1
                       SECURITIES AND EXCHANGE COMMISSION
                              WASHINGTON, DC 20549

                                    FORM 8-K
                                 CURRENT REPORT
                     PURSUANT TO SECTION 13 OR 15(d) OF THE
                         SECURITIES EXCHANGE ACT OF 1934


       Date of report (Date of earliest event reported): September 3, 1999

                           SMITH MICRO SOFTWARE, INC.

               (Exact Name of Registrant as Specified in Charter)


        Delaware                  0-26536                33-0029027
    -----------------         ----------------       -------------------
     (State or Other          (Commission File          (IRS Employer
      Jurisdiction                Number)            Identification No.)
    of Incorporation)

                   51 Columbia, Aliso Viejo, California 92656
               (Address of Principal Executive Offices) (Zip Code)
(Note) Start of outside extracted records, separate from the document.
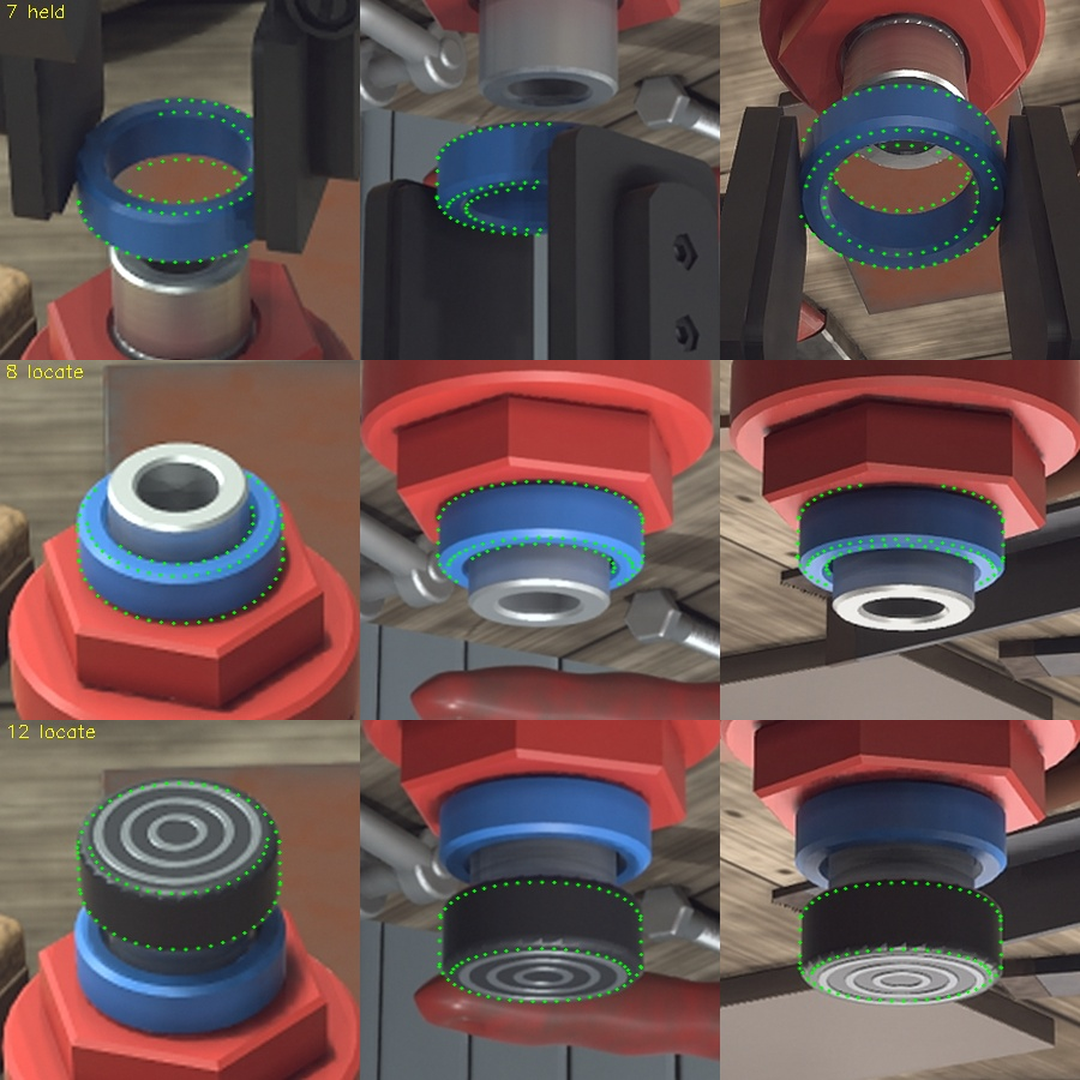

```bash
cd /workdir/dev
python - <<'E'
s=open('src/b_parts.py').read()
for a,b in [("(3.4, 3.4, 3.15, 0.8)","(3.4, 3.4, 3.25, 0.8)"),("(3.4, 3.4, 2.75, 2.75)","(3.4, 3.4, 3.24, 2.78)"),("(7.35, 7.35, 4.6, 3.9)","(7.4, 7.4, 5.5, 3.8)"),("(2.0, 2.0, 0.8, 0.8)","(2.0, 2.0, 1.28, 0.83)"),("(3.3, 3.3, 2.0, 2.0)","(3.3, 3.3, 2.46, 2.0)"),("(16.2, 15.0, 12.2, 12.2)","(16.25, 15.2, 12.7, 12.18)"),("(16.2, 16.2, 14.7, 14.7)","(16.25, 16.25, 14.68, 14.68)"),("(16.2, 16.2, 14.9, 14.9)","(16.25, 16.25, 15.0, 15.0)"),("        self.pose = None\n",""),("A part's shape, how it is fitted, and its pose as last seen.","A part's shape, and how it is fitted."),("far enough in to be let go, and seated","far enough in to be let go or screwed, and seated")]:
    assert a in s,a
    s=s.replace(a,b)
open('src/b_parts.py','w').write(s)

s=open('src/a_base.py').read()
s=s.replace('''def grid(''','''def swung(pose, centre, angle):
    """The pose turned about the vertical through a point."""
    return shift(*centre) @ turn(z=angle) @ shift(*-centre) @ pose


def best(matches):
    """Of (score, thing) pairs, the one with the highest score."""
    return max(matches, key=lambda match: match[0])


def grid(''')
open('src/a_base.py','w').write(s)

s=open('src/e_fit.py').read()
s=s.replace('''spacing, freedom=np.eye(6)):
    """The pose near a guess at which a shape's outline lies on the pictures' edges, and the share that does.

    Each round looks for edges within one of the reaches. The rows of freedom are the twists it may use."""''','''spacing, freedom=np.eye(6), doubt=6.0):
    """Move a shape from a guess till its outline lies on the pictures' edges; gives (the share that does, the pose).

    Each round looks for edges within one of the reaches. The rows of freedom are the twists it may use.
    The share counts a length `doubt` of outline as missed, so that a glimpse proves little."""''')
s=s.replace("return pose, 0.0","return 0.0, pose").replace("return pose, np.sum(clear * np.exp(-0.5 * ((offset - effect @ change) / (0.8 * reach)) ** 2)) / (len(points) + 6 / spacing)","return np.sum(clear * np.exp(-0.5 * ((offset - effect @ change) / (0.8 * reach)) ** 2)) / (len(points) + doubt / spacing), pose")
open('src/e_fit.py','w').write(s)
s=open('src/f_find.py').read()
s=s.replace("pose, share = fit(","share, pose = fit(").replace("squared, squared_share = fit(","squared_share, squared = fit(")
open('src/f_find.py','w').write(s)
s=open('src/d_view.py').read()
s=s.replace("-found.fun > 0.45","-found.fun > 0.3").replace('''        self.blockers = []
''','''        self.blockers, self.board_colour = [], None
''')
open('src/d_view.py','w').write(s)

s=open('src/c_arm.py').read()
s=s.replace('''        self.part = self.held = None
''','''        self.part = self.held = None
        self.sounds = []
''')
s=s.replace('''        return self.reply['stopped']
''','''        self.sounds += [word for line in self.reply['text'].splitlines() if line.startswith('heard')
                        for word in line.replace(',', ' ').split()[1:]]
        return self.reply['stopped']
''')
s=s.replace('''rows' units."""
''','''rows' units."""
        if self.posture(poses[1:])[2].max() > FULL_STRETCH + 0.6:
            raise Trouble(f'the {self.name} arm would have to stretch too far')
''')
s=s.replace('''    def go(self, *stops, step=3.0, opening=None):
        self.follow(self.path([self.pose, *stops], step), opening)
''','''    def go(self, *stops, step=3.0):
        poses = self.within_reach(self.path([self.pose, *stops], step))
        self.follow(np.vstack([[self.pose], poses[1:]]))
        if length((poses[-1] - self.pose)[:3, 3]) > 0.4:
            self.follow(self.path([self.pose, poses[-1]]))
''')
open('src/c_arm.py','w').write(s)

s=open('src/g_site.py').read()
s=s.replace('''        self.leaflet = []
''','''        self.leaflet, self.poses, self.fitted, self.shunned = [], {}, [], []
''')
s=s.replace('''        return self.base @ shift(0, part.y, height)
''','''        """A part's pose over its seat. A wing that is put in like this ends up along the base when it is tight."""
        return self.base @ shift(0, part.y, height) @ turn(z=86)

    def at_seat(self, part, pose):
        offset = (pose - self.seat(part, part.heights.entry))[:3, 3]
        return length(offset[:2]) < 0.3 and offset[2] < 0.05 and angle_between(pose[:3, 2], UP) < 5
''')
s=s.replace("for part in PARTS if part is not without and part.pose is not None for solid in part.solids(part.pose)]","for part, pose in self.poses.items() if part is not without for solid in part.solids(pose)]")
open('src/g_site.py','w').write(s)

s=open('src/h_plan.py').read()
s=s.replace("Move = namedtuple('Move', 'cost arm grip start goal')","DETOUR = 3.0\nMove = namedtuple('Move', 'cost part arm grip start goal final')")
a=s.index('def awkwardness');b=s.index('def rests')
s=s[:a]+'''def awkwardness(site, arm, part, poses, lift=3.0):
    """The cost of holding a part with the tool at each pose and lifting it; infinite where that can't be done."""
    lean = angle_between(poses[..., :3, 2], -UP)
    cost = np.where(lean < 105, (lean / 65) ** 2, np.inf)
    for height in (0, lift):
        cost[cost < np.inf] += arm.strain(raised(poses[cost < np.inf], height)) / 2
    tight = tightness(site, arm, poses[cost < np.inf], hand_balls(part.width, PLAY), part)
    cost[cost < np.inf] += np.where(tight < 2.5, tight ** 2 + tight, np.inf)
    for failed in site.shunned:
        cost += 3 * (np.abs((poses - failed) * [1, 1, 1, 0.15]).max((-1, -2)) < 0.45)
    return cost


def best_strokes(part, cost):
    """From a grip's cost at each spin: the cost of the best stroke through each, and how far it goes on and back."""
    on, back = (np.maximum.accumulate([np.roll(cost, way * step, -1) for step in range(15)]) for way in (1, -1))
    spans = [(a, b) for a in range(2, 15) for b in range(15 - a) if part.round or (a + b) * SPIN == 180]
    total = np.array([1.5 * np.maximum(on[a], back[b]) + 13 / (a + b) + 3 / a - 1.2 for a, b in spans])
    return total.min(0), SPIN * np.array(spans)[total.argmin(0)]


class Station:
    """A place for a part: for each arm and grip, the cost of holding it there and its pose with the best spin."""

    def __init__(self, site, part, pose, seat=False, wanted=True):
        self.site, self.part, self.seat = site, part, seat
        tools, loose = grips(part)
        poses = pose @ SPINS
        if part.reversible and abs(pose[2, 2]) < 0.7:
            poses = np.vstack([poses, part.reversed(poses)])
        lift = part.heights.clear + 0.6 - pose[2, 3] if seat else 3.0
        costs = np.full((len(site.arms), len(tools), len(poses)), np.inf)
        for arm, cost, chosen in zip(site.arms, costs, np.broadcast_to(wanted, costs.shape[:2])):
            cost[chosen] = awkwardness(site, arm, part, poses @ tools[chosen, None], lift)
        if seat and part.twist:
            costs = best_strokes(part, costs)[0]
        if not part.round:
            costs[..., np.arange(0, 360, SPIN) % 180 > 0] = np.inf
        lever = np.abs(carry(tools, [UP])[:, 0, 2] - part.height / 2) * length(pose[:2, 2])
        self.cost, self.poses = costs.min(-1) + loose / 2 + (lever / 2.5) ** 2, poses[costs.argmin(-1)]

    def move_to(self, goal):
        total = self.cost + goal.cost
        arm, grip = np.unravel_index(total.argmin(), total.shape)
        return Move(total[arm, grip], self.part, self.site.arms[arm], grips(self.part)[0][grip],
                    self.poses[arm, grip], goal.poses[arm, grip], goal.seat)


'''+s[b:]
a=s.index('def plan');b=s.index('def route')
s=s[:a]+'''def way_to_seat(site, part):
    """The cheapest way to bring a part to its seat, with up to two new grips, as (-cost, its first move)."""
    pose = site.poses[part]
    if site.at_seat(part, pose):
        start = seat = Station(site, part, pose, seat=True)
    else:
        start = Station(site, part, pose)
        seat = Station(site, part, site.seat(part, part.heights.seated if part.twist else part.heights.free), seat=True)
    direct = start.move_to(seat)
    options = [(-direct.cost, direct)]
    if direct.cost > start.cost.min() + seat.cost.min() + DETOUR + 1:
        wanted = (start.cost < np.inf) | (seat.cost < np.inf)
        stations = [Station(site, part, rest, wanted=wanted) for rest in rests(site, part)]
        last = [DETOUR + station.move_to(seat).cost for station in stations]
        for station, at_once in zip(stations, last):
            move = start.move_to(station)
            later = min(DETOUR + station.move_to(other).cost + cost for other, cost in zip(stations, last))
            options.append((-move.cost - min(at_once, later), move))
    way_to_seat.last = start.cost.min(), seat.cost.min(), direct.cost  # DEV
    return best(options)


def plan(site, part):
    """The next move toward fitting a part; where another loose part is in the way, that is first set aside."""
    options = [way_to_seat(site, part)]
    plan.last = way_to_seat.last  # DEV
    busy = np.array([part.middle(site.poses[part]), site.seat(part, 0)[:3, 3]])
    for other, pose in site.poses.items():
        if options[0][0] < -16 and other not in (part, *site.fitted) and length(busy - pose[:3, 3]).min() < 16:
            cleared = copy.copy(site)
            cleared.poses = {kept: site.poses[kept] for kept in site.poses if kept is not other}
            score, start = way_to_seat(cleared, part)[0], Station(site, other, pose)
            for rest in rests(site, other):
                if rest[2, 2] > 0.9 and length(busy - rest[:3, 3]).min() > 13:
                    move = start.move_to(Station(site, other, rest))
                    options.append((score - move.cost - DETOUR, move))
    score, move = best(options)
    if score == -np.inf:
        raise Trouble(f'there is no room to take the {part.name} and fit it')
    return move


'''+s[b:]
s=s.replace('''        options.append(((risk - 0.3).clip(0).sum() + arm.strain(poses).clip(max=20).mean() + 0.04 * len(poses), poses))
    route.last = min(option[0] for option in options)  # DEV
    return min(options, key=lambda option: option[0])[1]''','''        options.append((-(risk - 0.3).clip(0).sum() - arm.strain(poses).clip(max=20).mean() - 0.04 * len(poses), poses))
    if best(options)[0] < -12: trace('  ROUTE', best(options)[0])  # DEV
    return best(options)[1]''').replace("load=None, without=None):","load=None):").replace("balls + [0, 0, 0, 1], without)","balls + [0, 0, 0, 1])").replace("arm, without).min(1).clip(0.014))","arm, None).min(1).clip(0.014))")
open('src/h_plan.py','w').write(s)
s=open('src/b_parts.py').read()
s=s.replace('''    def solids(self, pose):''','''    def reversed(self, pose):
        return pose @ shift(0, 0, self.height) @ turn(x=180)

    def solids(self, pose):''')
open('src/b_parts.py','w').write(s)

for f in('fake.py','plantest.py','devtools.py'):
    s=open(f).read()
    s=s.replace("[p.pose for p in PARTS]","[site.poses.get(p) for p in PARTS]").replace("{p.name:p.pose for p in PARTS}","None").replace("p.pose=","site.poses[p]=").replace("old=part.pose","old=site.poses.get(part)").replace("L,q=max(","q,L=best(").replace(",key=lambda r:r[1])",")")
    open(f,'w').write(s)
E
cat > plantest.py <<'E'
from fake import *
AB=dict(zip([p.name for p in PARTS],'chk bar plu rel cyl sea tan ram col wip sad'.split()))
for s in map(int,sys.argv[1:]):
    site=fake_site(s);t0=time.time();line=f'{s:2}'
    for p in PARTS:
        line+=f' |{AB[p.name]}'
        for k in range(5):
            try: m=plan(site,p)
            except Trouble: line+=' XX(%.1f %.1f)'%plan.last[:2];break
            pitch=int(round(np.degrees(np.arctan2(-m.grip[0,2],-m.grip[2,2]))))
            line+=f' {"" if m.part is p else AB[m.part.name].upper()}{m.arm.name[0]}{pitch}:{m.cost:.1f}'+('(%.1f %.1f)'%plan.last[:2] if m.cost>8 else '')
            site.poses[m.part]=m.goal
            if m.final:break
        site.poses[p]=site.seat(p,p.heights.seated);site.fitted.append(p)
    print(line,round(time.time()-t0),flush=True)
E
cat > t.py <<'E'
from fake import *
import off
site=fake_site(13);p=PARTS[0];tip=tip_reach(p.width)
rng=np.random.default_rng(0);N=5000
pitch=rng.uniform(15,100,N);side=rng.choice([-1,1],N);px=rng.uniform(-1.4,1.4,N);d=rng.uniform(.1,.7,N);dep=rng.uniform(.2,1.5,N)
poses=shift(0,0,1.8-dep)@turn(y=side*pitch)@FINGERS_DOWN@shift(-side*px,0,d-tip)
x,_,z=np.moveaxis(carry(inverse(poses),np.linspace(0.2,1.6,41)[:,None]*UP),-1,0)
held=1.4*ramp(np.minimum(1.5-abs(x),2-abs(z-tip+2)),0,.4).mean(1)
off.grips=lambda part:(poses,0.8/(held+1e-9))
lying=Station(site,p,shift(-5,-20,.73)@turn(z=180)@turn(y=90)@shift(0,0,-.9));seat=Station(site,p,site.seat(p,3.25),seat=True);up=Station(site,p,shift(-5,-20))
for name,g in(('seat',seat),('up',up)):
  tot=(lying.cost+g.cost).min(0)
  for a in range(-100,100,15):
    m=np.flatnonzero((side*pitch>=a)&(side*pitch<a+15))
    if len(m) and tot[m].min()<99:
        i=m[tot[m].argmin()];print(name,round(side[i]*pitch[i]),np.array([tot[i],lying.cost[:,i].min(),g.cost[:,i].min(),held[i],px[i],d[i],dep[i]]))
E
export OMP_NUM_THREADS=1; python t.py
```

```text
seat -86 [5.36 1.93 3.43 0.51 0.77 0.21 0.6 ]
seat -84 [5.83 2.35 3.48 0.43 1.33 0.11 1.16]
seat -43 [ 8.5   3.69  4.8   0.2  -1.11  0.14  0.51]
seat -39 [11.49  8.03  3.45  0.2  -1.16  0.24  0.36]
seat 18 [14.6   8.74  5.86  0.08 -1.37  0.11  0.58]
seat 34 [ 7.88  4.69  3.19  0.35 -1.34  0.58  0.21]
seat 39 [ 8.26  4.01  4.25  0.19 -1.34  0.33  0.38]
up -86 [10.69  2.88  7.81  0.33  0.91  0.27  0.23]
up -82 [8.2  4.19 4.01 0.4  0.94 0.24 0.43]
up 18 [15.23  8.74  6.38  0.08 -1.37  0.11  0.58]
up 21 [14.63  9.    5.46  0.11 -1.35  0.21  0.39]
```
        Registrant's telephone number, including area code (949) 362-5800

                                 Not Applicable
          (Former Name or Former Address, if Changed since Last Report)

   2
ITEM 5.     OTHER EVENTS.

            On September 3, 1999, Smith Micro Software, Inc. (the "Registrant"
or "Smith Micro") acquired Dolphin-Safe Software, Inc., a California
corporation, dba "Pacific Coast Software" ("Pacific Coast") by way of the merger
(the "Merger") of Super Acquisition Corporation, a Delaware corporation and
wholly-owned subsidiary of the Registrant. The Merger was consummated pursuant
to the terms and conditions of a Merger Agreement and Plan of Reorganization
(the "Agreement"), dated September 3, 1999, by and among the Registrant, Super
Acquisition Corp. and Pacific Coast. As a result of this Merger, Pacific Coast
became a wholly owned subsidiary of Smith Micro.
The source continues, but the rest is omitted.